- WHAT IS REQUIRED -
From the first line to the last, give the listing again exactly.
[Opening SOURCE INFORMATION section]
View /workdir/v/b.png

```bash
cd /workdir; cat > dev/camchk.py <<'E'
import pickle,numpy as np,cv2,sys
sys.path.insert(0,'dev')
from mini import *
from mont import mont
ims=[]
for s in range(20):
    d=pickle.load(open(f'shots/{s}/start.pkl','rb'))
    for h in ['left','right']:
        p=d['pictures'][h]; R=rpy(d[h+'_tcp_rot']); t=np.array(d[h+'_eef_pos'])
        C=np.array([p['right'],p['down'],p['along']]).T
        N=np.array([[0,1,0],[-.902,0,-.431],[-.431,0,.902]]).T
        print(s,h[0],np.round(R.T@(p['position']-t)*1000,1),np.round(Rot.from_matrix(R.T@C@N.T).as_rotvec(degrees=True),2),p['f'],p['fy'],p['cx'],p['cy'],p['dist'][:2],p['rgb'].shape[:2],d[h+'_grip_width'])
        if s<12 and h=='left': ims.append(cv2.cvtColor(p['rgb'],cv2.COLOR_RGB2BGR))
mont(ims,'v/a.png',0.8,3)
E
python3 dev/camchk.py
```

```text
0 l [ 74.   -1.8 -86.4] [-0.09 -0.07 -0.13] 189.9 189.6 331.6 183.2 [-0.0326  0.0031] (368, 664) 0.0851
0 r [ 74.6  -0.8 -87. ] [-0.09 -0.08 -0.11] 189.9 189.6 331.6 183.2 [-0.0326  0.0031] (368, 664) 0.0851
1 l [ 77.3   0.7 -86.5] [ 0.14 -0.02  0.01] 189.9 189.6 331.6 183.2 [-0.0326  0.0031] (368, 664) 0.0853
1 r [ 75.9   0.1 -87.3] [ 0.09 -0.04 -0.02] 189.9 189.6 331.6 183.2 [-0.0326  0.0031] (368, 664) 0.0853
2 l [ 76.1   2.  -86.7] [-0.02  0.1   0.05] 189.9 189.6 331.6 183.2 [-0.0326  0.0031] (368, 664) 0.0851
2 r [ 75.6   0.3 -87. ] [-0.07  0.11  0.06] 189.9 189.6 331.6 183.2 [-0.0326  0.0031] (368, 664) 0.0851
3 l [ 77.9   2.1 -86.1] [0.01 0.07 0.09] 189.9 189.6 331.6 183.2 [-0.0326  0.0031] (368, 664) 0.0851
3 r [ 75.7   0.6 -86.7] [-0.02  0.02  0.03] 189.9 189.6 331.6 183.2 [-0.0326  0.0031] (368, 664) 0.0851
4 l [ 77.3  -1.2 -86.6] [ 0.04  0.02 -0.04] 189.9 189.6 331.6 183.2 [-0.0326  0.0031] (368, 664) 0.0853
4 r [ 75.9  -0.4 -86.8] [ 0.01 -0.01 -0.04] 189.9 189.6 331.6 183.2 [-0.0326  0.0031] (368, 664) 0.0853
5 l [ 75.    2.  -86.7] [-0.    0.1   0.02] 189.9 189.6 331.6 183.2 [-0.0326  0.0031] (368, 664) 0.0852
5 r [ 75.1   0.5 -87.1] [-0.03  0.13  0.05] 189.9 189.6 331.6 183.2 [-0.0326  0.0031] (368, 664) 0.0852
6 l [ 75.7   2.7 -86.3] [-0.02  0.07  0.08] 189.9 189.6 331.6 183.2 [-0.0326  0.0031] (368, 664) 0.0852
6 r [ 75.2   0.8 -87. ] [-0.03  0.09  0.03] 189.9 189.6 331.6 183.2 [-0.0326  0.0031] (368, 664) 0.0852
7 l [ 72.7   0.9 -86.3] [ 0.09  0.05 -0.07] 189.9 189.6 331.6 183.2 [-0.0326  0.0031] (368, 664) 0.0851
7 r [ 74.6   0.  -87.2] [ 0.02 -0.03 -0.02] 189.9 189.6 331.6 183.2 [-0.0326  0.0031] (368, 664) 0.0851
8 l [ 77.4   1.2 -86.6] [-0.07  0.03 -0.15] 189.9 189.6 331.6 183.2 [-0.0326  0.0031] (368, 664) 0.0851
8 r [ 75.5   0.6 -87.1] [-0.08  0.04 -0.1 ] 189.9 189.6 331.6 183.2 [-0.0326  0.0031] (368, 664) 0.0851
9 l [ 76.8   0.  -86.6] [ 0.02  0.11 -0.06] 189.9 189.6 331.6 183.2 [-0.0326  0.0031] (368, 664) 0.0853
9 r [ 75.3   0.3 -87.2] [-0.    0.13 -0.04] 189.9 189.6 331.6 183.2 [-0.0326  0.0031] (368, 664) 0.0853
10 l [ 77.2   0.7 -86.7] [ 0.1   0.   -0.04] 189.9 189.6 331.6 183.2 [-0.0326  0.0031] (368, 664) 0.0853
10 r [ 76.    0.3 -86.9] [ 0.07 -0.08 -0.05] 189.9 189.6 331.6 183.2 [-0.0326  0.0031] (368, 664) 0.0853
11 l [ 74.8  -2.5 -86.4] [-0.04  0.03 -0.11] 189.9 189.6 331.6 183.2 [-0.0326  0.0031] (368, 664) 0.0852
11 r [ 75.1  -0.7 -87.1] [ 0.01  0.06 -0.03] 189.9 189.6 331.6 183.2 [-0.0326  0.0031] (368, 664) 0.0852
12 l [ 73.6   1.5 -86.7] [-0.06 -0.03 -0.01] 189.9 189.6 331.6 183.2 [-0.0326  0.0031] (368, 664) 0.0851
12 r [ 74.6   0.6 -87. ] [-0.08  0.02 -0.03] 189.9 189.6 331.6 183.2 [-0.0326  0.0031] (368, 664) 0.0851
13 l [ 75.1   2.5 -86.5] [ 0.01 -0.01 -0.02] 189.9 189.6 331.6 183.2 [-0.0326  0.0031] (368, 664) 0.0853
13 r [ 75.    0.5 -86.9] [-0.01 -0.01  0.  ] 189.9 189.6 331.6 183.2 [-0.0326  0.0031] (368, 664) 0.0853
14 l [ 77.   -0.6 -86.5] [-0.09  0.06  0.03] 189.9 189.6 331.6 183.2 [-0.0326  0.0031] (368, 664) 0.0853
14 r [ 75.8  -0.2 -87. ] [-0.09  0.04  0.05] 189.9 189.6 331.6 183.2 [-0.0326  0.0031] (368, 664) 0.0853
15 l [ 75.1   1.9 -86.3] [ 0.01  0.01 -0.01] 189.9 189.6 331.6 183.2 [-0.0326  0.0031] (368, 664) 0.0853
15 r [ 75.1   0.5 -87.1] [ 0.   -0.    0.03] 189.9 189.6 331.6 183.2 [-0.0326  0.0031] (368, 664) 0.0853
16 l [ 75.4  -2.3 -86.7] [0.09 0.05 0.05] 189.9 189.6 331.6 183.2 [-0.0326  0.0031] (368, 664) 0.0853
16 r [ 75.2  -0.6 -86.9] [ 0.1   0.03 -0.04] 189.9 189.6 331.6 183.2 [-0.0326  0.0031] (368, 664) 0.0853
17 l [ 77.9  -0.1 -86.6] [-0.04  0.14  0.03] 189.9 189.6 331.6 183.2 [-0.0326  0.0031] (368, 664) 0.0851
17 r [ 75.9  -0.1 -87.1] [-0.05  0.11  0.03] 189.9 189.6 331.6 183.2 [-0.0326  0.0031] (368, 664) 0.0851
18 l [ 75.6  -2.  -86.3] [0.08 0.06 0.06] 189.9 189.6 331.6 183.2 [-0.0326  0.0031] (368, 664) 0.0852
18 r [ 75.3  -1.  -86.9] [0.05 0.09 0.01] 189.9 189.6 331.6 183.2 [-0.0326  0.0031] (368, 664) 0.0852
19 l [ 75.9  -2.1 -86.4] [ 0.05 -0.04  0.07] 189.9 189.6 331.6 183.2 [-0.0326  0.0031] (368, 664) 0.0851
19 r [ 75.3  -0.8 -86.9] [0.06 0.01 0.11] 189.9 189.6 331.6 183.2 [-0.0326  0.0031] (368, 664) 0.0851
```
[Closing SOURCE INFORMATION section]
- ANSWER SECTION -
View /workdir/v/b.png

```bash
cd /workdir; cat > dev/camchk.py <<'E'
import pickle,numpy as np,cv2,sys
sys.path.insert(0,'dev')
from mini import *
from mont import mont
ims=[]
for s in range(20):
    d=pickle.load(open(f'shots/{s}/start.pkl','rb'))
    for h in ['left','right']:
        p=d['pictures'][h]; R=rpy(d[h+'_tcp_rot']); t=np.array(d[h+'_eef_pos'])
        C=np.array([p['right'],p['down'],p['along']]).T
        N=np.array([[0,1,0],[-.902,0,-.431],[-.431,0,.902]]).T
        print(s,h[0],np.round(R.T@(p['position']-t)*1000,1),np.round(Rot.from_matrix(R.T@C@N.T).as_rotvec(degrees=True),2),p['f'],p['fy'],p['cx'],p['cy'],p['dist'][:2],p['rgb'].shape[:2],d[h+'_grip_width'])
        if s<12 and h=='left': ims.append(cv2.cvtColor(p['rgb'],cv2.COLOR_RGB2BGR))
mont(ims,'v/a.png',0.8,3)
E
python3 dev/camchk.py
```

```text
0 l [ 74.   -1.8 -86.4] [-0.09 -0.07 -0.13] 189.9 189.6 331.6 183.2 [-0.0326  0.0031] (368, 664) 0.0851
0 r [ 74.6  -0.8 -87. ] [-0.09 -0.08 -0.11] 189.9 189.6 331.6 183.2 [-0.0326  0.0031] (368, 664) 0.0851
1 l [ 77.3   0.7 -86.5] [ 0.14 -0.02  0.01] 189.9 189.6 331.6 183.2 [-0.0326  0.0031] (368, 664) 0.0853
1 r [ 75.9   0.1 -87.3] [ 0.09 -0.04 -0.02] 189.9 189.6 331.6 183.2 [-0.0326  0.0031] (368, 664) 0.0853
2 l [ 76.1   2.  -86.7] [-0.02  0.1   0.05] 189.9 189.6 331.6 183.2 [-0.0326  0.0031] (368, 664) 0.0851
2 r [ 75.6   0.3 -87. ] [-0.07  0.11  0.06] 189.9 189.6 331.6 183.2 [-0.0326  0.0031] (368, 664) 0.0851
3 l [ 77.9   2.1 -86.1] [0.01 0.07 0.09] 189.9 189.6 331.6 183.2 [-0.0326  0.0031] (368, 664) 0.0851
3 r [ 75.7   0.6 -86.7] [-0.02  0.02  0.03] 189.9 189.6 331.6 183.2 [-0.0326  0.0031] (368, 664) 0.0851
4 l [ 77.3  -1.2 -86.6] [ 0.04  0.02 -0.04] 189.9 189.6 331.6 183.2 [-0.0326  0.0031] (368, 664) 0.0853
4 r [ 75.9  -0.4 -86.8] [ 0.01 -0.01 -0.04] 189.9 189.6 331.6 183.2 [-0.0326  0.0031] (368, 664) 0.0853
5 l [ 75.    2.  -86.7] [-0.    0.1   0.02] 189.9 189.6 331.6 183.2 [-0.0326  0.0031] (368, 664) 0.0852
5 r [ 75.1   0.5 -87.1] [-0.03  0.13  0.05] 189.9 189.6 331.6 183.2 [-0.0326  0.0031] (368, 664) 0.0852
6 l [ 75.7   2.7 -86.3] [-0.02  0.07  0.08] 189.9 189.6 331.6 183.2 [-0.0326  0.0031] (368, 664) 0.0852
6 r [ 75.2   0.8 -87. ] [-0.03  0.09  0.03] 189.9 189.6 331.6 183.2 [-0.0326  0.0031] (368, 664) 0.0852
7 l [ 72.7   0.9 -86.3] [ 0.09  0.05 -0.07] 189.9 189.6 331.6 183.2 [-0.0326  0.0031] (368, 664) 0.0851
7 r [ 74.6   0.  -87.2] [ 0.02 -0.03 -0.02] 189.9 189.6 331.6 183.2 [-0.0326  0.0031] (368, 664) 0.0851
8 l [ 77.4   1.2 -86.6] [-0.07  0.03 -0.15] 189.9 189.6 331.6 183.2 [-0.0326  0.0031] (368, 664) 0.0851
8 r [ 75.5   0.6 -87.1] [-0.08  0.04 -0.1 ] 189.9 189.6 331.6 183.2 [-0.0326  0.0031] (368, 664) 0.0851
9 l [ 76.8   0.  -86.6] [ 0.02  0.11 -0.06] 189.9 189.6 331.6 183.2 [-0.0326  0.0031] (368, 664) 0.0853
9 r [ 75.3   0.3 -87.2] [-0.    0.13 -0.04] 189.9 189.6 331.6 183.2 [-0.0326  0.0031] (368, 664) 0.0853
10 l [ 77.2   0.7 -86.7] [ 0.1   0.   -0.04] 189.9 189.6 331.6 183.2 [-0.0326  0.0031] (368, 664) 0.0853
10 r [ 76.    0.3 -86.9] [ 0.07 -0.08 -0.05] 189.9 189.6 331.6 183.2 [-0.0326  0.0031] (368, 664) 0.0853
11 l [ 74.8  -2.5 -86.4] [-0.04  0.03 -0.11] 189.9 189.6 331.6 183.2 [-0.0326  0.0031] (368, 664) 0.0852
11 r [ 75.1  -0.7 -87.1] [ 0.01  0.06 -0.03] 189.9 189.6 331.6 183.2 [-0.0326  0.0031] (368, 664) 0.0852
12 l [ 73.6   1.5 -86.7] [-0.06 -0.03 -0.01] 189.9 189.6 331.6 183.2 [-0.0326  0.0031] (368, 664) 0.0851
12 r [ 74.6   0.6 -87. ] [-0.08  0.02 -0.03] 189.9 189.6 331.6 183.2 [-0.0326  0.0031] (368, 664) 0.0851
13 l [ 75.1   2.5 -86.5] [ 0.01 -0.01 -0.02] 189.9 189.6 331.6 183.2 [-0.0326  0.0031] (368, 664) 0.0853
13 r [ 75.    0.5 -86.9] [-0.01 -0.01  0.  ] 189.9 189.6 331.6 183.2 [-0.0326  0.0031] (368, 664) 0.0853
14 l [ 77.   -0.6 -86.5] [-0.09  0.06  0.03] 189.9 189.6 331.6 183.2 [-0.0326  0.0031] (368, 664) 0.0853
14 r [ 75.8  -0.2 -87. ] [-0.09  0.04  0.05] 189.9 189.6 331.6 183.2 [-0.0326  0.0031] (368, 664) 0.0853
15 l [ 75.1   1.9 -86.3] [ 0.01  0.01 -0.01] 189.9 189.6 331.6 183.2 [-0.0326  0.0031] (368, 664) 0.0853
15 r [ 75.1   0.5 -87.1] [ 0.   -0.    0.03] 189.9 189.6 331.6 183.2 [-0.0326  0.0031] (368, 664) 0.0853
16 l [ 75.4  -2.3 -86.7] [0.09 0.05 0.05] 189.9 189.6 331.6 183.2 [-0.0326  0.0031] (368, 664) 0.0853
16 r [ 75.2  -0.6 -86.9] [ 0.1   0.03 -0.04] 189.9 189.6 331.6 183.2 [-0.0326  0.0031] (368, 664) 0.0853
17 l [ 77.9  -0.1 -86.6] [-0.04  0.14  0.03] 189.9 189.6 331.6 183.2 [-0.0326  0.0031] (368, 664) 0.0851
17 r [ 75.9  -0.1 -87.1] [-0.05  0.11  0.03] 189.9 189.6 331.6 183.2 [-0.0326  0.0031] (368, 664) 0.0851
18 l [ 75.6  -2.  -86.3] [0.08 0.06 0.06] 189.9 189.6 331.6 183.2 [-0.0326  0.0031] (368, 664) 0.0852
18 r [ 75.3  -1.  -86.9] [0.05 0.09 0.01] 189.9 189.6 331.6 183.2 [-0.0326  0.0031] (368, 664) 0.0852
19 l [ 75.9  -2.1 -86.4] [ 0.05 -0.04  0.07] 189.9 189.6 331.6 183.2 [-0.0326  0.0031] (368, 664) 0.0851
19 r [ 75.3  -0.8 -86.9] [0.06 0.01 0.11] 189.9 189.6 331.6 183.2 [-0.0326  0.0031] (368, 664) 0.0851
```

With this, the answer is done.